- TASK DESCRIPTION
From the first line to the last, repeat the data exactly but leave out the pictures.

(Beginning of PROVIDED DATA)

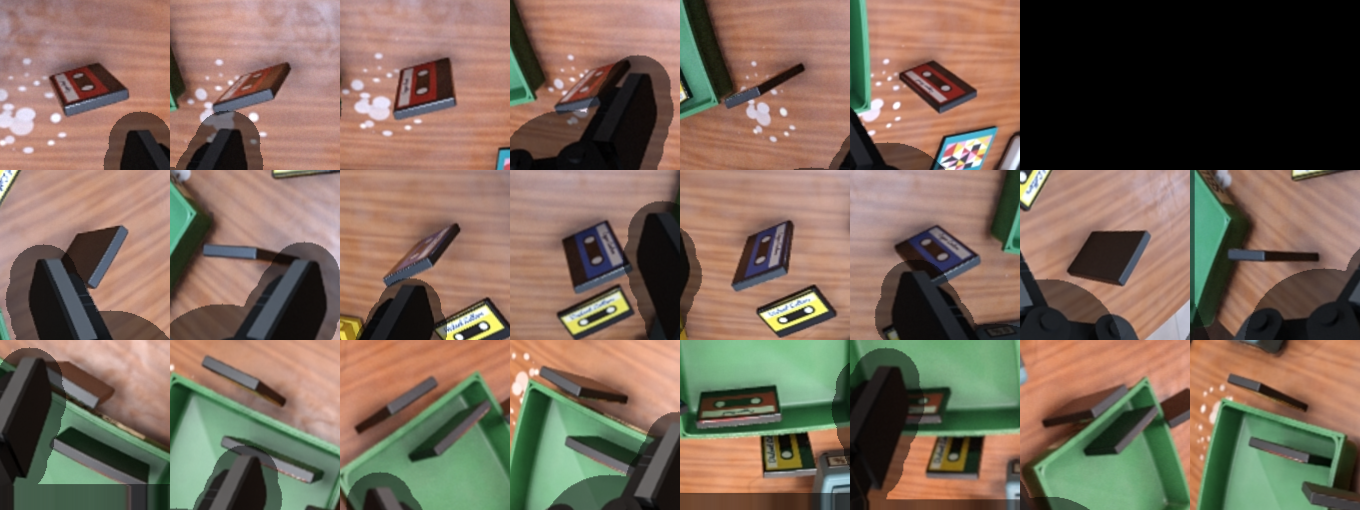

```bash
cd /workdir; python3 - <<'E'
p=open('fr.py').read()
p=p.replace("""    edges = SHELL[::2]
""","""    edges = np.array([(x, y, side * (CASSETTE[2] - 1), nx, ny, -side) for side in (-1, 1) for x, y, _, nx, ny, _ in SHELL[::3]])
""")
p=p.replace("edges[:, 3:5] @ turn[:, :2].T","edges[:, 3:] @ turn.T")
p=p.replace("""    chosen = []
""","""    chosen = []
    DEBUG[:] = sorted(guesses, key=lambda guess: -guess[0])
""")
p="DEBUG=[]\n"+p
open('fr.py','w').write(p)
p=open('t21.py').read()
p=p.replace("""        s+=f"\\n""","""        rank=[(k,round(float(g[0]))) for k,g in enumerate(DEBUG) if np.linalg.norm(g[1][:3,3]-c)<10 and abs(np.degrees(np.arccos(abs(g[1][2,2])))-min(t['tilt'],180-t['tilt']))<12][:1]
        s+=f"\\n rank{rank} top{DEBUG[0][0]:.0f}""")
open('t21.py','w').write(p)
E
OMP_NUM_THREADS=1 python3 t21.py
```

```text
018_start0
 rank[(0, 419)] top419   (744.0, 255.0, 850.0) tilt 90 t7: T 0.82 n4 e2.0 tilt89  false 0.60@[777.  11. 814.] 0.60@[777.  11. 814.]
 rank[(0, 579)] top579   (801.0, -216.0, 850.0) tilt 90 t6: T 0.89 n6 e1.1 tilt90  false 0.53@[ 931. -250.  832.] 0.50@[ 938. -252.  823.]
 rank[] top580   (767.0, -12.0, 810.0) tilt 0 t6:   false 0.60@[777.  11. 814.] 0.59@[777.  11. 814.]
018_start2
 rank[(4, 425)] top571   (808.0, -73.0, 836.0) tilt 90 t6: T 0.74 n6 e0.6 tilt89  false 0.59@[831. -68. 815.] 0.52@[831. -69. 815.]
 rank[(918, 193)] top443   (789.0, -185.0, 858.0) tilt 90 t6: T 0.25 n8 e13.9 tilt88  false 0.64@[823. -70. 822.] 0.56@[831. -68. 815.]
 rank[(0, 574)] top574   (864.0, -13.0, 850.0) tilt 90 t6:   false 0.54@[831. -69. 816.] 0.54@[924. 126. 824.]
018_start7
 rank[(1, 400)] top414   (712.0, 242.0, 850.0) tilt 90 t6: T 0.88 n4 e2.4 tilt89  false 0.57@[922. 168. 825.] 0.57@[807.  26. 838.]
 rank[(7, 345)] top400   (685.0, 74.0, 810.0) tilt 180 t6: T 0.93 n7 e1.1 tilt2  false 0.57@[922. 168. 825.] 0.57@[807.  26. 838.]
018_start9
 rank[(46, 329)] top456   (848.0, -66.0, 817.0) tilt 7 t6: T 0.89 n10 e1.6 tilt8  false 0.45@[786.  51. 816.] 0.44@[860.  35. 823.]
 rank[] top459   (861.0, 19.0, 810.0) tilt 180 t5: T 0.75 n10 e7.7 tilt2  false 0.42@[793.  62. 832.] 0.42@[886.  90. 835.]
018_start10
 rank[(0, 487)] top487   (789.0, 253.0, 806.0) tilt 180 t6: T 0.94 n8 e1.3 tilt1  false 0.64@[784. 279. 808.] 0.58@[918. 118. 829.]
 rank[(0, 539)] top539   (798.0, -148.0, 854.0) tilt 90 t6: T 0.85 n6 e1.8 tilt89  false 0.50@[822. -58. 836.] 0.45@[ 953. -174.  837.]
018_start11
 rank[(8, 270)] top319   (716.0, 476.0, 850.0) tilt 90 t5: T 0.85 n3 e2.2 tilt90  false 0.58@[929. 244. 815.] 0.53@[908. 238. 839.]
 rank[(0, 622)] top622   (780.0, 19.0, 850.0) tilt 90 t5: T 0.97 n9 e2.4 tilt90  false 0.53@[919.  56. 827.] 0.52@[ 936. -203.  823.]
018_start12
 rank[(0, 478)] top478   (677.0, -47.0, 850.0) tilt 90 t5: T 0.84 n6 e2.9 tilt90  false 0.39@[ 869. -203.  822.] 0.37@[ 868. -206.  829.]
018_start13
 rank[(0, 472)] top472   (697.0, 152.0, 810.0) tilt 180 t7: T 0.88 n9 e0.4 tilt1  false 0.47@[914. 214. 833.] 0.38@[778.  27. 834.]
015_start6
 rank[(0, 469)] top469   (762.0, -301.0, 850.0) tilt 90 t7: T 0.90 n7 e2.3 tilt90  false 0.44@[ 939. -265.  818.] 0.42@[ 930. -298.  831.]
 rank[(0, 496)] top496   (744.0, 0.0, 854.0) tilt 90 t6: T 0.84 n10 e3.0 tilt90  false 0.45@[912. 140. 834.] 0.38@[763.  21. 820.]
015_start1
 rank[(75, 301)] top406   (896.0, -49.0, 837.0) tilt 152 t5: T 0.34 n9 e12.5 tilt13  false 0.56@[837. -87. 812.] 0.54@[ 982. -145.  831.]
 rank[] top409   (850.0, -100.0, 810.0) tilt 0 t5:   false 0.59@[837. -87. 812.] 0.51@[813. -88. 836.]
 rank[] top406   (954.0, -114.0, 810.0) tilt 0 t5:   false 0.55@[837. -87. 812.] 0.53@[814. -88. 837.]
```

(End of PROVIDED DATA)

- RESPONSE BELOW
```bash
cd /workdir; python3 - <<'E'
p=open('fr.py').read()
p=p.replace("""    edges = SHELL[::2]
""","""    edges = np.array([(x, y, side * (CASSETTE[2] - 1), nx, ny, -side) for side in (-1, 1) for x, y, _, nx, ny, _ in SHELL[::3]])
""")
p=p.replace("edges[:, 3:5] @ turn[:, :2].T","edges[:, 3:] @ turn.T")
p=p.replace("""    chosen = []
""","""    chosen = []
    DEBUG[:] = sorted(guesses, key=lambda guess: -guess[0])
""")
p="DEBUG=[]\n"+p
open('fr.py','w').write(p)
p=open('t21.py').read()
p=p.replace("""        s+=f"\\n""","""        rank=[(k,round(float(g[0]))) for k,g in enumerate(DEBUG) if np.linalg.norm(g[1][:3,3]-c)<10 and abs(np.degrees(np.arccos(abs(g[1][2,2])))-min(t['tilt'],180-t['tilt']))<12][:1]
        s+=f"\\n rank{rank} top{DEBUG[0][0]:.0f}""")
open('t21.py','w').write(p)
E
OMP_NUM_THREADS=1 python3 t21.py
```

```text
018_start0
 rank[(0, 419)] top419   (744.0, 255.0, 850.0) tilt 90 t7: T 0.82 n4 e2.0 tilt89  false 0.60@[777.  11. 814.] 0.60@[777.  11. 814.]
 rank[(0, 579)] top579   (801.0, -216.0, 850.0) tilt 90 t6: T 0.89 n6 e1.1 tilt90  false 0.53@[ 931. -250.  832.] 0.50@[ 938. -252.  823.]
 rank[] top580   (767.0, -12.0, 810.0) tilt 0 t6:   false 0.60@[777.  11. 814.] 0.59@[777.  11. 814.]
018_start2
 rank[(4, 425)] top571   (808.0, -73.0, 836.0) tilt 90 t6: T 0.74 n6 e0.6 tilt89  false 0.59@[831. -68. 815.] 0.52@[831. -69. 815.]
 rank[(918, 193)] top443   (789.0, -185.0, 858.0) tilt 90 t6: T 0.25 n8 e13.9 tilt88  false 0.64@[823. -70. 822.] 0.56@[831. -68. 815.]
 rank[(0, 574)] top574   (864.0, -13.0, 850.0) tilt 90 t6:   false 0.54@[831. -69. 816.] 0.54@[924. 126. 824.]
018_start7
 rank[(1, 400)] top414   (712.0, 242.0, 850.0) tilt 90 t6: T 0.88 n4 e2.4 tilt89  false 0.57@[922. 168. 825.] 0.57@[807.  26. 838.]
 rank[(7, 345)] top400   (685.0, 74.0, 810.0) tilt 180 t6: T 0.93 n7 e1.1 tilt2  false 0.57@[922. 168. 825.] 0.57@[807.  26. 838.]
018_start9
 rank[(46, 329)] top456   (848.0, -66.0, 817.0) tilt 7 t6: T 0.89 n10 e1.6 tilt8  false 0.45@[786.  51. 816.] 0.44@[860.  35. 823.]
 rank[] top459   (861.0, 19.0, 810.0) tilt 180 t5: T 0.75 n10 e7.7 tilt2  false 0.42@[793.  62. 832.] 0.42@[886.  90. 835.]
018_start10
 rank[(0, 487)] top487   (789.0, 253.0, 806.0) tilt 180 t6: T 0.94 n8 e1.3 tilt1  false 0.64@[784. 279. 808.] 0.58@[918. 118. 829.]
 rank[(0, 539)] top539   (798.0, -148.0, 854.0) tilt 90 t6: T 0.85 n6 e1.8 tilt89  false 0.50@[822. -58. 836.] 0.45@[ 953. -174.  837.]
018_start11
 rank[(8, 270)] top319   (716.0, 476.0, 850.0) tilt 90 t5: T 0.85 n3 e2.2 tilt90  false 0.58@[929. 244. 815.] 0.53@[908. 238. 839.]
 rank[(0, 622)] top622   (780.0, 19.0, 850.0) tilt 90 t5: T 0.97 n9 e2.4 tilt90  false 0.53@[919.  56. 827.] 0.52@[ 936. -203.  823.]
018_start12
 rank[(0, 478)] top478   (677.0, -47.0, 850.0) tilt 90 t5: T 0.84 n6 e2.9 tilt90  false 0.39@[ 869. -203.  822.] 0.37@[ 868. -206.  829.]
018_start13
 rank[(0, 472)] top472   (697.0, 152.0, 810.0) tilt 180 t7: T 0.88 n9 e0.4 tilt1  false 0.47@[914. 214. 833.] 0.38@[778.  27. 834.]
015_start6
 rank[(0, 469)] top469   (762.0, -301.0, 850.0) tilt 90 t7: T 0.90 n7 e2.3 tilt90  false 0.44@[ 939. -265.  818.] 0.42@[ 930. -298.  831.]
 rank[(0, 496)] top496   (744.0, 0.0, 854.0) tilt 90 t6: T 0.84 n10 e3.0 tilt90  false 0.45@[912. 140. 834.] 0.38@[763.  21. 820.]
015_start1
 rank[(75, 301)] top406   (896.0, -49.0, 837.0) tilt 152 t5: T 0.34 n9 e12.5 tilt13  false 0.56@[837. -87. 812.] 0.54@[ 982. -145.  831.]
 rank[] top409   (850.0, -100.0, 810.0) tilt 0 t5:   false 0.59@[837. -87. 812.] 0.51@[813. -88. 836.]
 rank[] top406   (954.0, -114.0, 810.0) tilt 0 t5:   false 0.55@[837. -87. 812.] 0.53@[814. -88. 837.]
```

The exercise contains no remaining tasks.